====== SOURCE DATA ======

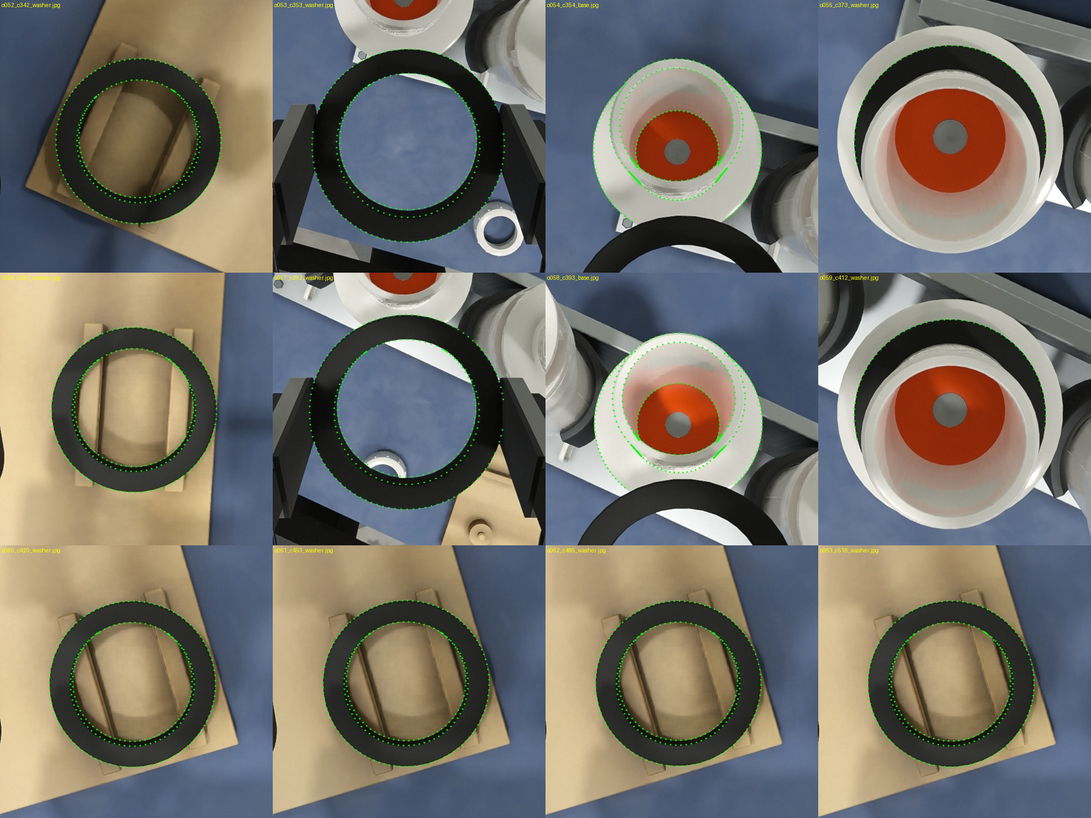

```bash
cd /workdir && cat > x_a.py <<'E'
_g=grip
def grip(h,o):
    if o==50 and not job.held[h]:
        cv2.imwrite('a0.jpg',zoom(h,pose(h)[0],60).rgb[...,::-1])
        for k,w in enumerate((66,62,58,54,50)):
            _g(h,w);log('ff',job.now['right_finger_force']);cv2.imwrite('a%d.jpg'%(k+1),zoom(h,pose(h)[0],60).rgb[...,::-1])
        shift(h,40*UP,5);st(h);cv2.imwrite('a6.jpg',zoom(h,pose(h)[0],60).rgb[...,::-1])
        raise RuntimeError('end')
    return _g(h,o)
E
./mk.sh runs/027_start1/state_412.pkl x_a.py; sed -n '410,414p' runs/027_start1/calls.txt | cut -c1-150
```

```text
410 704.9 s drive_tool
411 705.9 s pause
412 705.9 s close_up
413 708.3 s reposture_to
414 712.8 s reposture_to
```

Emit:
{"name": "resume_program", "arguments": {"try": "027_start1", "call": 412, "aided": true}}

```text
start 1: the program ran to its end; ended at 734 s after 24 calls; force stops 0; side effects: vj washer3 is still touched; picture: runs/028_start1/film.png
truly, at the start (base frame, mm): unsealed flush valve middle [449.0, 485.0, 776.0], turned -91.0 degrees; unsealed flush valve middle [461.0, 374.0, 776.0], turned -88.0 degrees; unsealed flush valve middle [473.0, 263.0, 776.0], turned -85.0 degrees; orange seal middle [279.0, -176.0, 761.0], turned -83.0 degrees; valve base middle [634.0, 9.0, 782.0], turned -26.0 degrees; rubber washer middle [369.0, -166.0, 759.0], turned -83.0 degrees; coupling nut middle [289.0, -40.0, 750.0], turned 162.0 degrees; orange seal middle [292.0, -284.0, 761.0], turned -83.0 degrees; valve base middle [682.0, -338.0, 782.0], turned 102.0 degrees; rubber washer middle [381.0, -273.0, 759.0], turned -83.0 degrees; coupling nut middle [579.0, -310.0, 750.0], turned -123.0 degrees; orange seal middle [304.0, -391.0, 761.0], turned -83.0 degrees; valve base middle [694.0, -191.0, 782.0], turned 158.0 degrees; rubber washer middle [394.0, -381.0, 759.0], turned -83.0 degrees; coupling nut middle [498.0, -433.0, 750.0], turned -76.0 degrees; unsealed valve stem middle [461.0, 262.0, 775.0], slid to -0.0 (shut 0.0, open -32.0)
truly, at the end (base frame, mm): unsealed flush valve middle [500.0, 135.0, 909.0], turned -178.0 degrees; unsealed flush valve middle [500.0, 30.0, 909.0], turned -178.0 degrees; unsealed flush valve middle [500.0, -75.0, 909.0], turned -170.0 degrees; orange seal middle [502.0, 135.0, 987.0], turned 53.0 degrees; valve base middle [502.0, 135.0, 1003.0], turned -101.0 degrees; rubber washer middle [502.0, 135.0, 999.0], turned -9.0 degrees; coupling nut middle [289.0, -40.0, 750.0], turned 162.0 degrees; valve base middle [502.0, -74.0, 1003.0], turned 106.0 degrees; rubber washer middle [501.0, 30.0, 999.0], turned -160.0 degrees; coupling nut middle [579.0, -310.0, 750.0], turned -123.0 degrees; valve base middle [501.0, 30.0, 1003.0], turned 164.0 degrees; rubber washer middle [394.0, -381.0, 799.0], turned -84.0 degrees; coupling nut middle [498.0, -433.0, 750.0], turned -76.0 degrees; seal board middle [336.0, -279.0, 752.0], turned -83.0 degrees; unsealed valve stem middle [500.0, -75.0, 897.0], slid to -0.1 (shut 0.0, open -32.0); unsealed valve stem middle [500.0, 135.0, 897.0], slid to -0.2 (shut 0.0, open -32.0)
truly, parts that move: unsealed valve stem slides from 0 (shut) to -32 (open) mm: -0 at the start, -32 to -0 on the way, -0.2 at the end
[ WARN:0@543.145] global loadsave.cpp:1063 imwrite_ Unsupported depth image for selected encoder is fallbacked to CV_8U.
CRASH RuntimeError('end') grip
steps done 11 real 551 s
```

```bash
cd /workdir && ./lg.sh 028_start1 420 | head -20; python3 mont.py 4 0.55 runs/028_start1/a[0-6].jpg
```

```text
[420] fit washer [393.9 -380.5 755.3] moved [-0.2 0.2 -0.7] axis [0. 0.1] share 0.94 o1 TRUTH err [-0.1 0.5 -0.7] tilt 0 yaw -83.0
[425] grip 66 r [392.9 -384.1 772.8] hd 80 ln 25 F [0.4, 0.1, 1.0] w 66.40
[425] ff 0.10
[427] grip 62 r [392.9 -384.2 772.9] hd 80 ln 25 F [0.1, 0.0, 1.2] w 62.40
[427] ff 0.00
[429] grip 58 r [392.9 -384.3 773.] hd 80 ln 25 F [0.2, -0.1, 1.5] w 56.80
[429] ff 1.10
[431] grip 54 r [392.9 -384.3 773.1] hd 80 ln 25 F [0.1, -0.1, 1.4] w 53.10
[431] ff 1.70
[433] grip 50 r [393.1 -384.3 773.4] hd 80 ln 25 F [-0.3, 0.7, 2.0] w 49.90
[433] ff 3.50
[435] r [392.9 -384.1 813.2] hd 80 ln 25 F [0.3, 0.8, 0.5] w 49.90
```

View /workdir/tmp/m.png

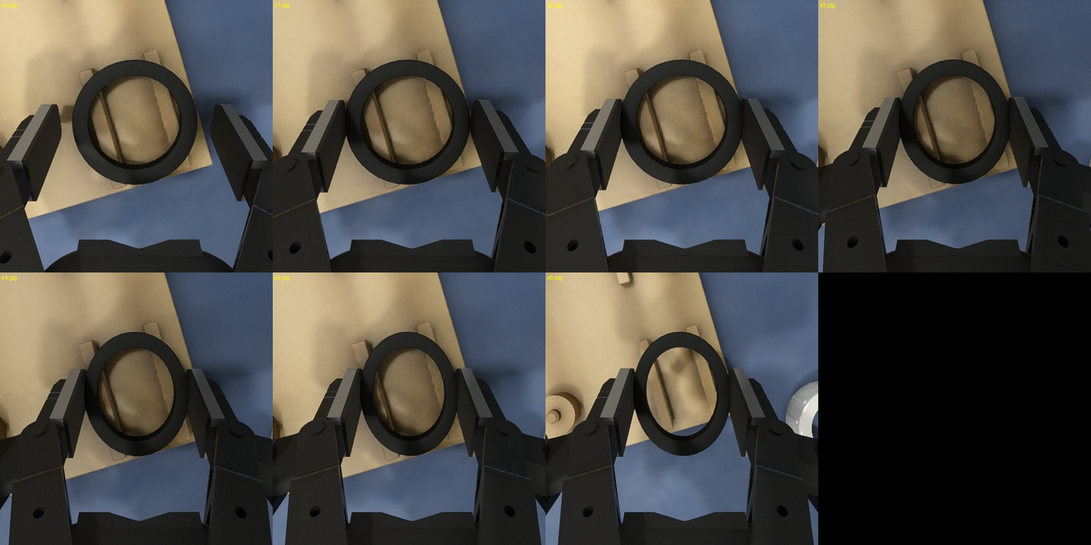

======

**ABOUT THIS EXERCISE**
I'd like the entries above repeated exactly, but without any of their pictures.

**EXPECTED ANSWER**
```bash
cd /workdir && cat > x_a.py <<'E'
_g=grip
def grip(h,o):
    if o==50 and not job.held[h]:
        cv2.imwrite('a0.jpg',zoom(h,pose(h)[0],60).rgb[...,::-1])
        for k,w in enumerate((66,62,58,54,50)):
            _g(h,w);log('ff',job.now['right_finger_force']);cv2.imwrite('a%d.jpg'%(k+1),zoom(h,pose(h)[0],60).rgb[...,::-1])
        shift(h,40*UP,5);st(h);cv2.imwrite('a6.jpg',zoom(h,pose(h)[0],60).rgb[...,::-1])
        raise RuntimeError('end')
    return _g(h,o)
E
./mk.sh runs/027_start1/state_412.pkl x_a.py; sed -n '410,414p' runs/027_start1/calls.txt | cut -c1-150
```

```text
410 704.9 s drive_tool
411 705.9 s pause
412 705.9 s close_up
413 708.3 s reposture_to
414 712.8 s reposture_to
```

Emit:
{"name": "resume_program", "arguments": {"try": "027_start1", "call": 412, "aided": true}}

```text
start 1: the program ran to its end; ended at 734 s after 24 calls; force stops 0; side effects: vj washer3 is still touched; picture: runs/028_start1/film.png
truly, at the start (base frame, mm): unsealed flush valve middle [449.0, 485.0, 776.0], turned -91.0 degrees; unsealed flush valve middle [461.0, 374.0, 776.0], turned -88.0 degrees; unsealed flush valve middle [473.0, 263.0, 776.0], turned -85.0 degrees; orange seal middle [279.0, -176.0, 761.0], turned -83.0 degrees; valve base middle [634.0, 9.0, 782.0], turned -26.0 degrees; rubber washer middle [369.0, -166.0, 759.0], turned -83.0 degrees; coupling nut middle [289.0, -40.0, 750.0], turned 162.0 degrees; orange seal middle [292.0, -284.0, 761.0], turned -83.0 degrees; valve base middle [682.0, -338.0, 782.0], turned 102.0 degrees; rubber washer middle [381.0, -273.0, 759.0], turned -83.0 degrees; coupling nut middle [579.0, -310.0, 750.0], turned -123.0 degrees; orange seal middle [304.0, -391.0, 761.0], turned -83.0 degrees; valve base middle [694.0, -191.0, 782.0], turned 158.0 degrees; rubber washer middle [394.0, -381.0, 759.0], turned -83.0 degrees; coupling nut middle [498.0, -433.0, 750.0], turned -76.0 degrees; unsealed valve stem middle [461.0, 262.0, 775.0], slid to -0.0 (shut 0.0, open -32.0)
truly, at the end (base frame, mm): unsealed flush valve middle [500.0, 135.0, 909.0], turned -178.0 degrees; unsealed flush valve middle [500.0, 30.0, 909.0], turned -178.0 degrees; unsealed flush valve middle [500.0, -75.0, 909.0], turned -170.0 degrees; orange seal middle [502.0, 135.0, 987.0], turned 53.0 degrees; valve base middle [502.0, 135.0, 1003.0], turned -101.0 degrees; rubber washer middle [502.0, 135.0, 999.0], turned -9.0 degrees; coupling nut middle [289.0, -40.0, 750.0], turned 162.0 degrees; valve base middle [502.0, -74.0, 1003.0], turned 106.0 degrees; rubber washer middle [501.0, 30.0, 999.0], turned -160.0 degrees; coupling nut middle [579.0, -310.0, 750.0], turned -123.0 degrees; valve base middle [501.0, 30.0, 1003.0], turned 164.0 degrees; rubber washer middle [394.0, -381.0, 799.0], turned -84.0 degrees; coupling nut middle [498.0, -433.0, 750.0], turned -76.0 degrees; seal board middle [336.0, -279.0, 752.0], turned -83.0 degrees; unsealed valve stem middle [500.0, -75.0, 897.0], slid to -0.1 (shut 0.0, open -32.0); unsealed valve stem middle [500.0, 135.0, 897.0], slid to -0.2 (shut 0.0, open -32.0)
truly, parts that move: unsealed valve stem slides from 0 (shut) to -32 (open) mm: -0 at the start, -32 to -0 on the way, -0.2 at the end
[ WARN:0@543.145] global loadsave.cpp:1063 imwrite_ Unsupported depth image for selected encoder is fallbacked to CV_8U.
CRASH RuntimeError('end') grip
steps done 11 real 551 s
```

```bash
cd /workdir && ./lg.sh 028_start1 420 | head -20; python3 mont.py 4 0.55 runs/028_start1/a[0-6].jpg
```

```text
[420] fit washer [393.9 -380.5 755.3] moved [-0.2 0.2 -0.7] axis [0. 0.1] share 0.94 o1 TRUTH err [-0.1 0.5 -0.7] tilt 0 yaw -83.0
[425] grip 66 r [392.9 -384.1 772.8] hd 80 ln 25 F [0.4, 0.1, 1.0] w 66.40
[425] ff 0.10
[427] grip 62 r [392.9 -384.2 772.9] hd 80 ln 25 F [0.1, 0.0, 1.2] w 62.40
[427] ff 0.00
[429] grip 58 r [392.9 -384.3 773.] hd 80 ln 25 F [0.2, -0.1, 1.5] w 56.80
[429] ff 1.10
[431] grip 54 r [392.9 -384.3 773.1] hd 80 ln 25 F [0.1, -0.1, 1.4] w 53.10
[431] ff 1.70
[433] grip 50 r [393.1 -384.3 773.4] hd 80 ln 25 F [-0.3, 0.7, 2.0] w 49.90
[433] ff 3.50
[435] r [392.9 -384.1 813.2] hd 80 ln 25 F [0.3, 0.8, 0.5] w 49.90
```

View /workdir/tmp/m.png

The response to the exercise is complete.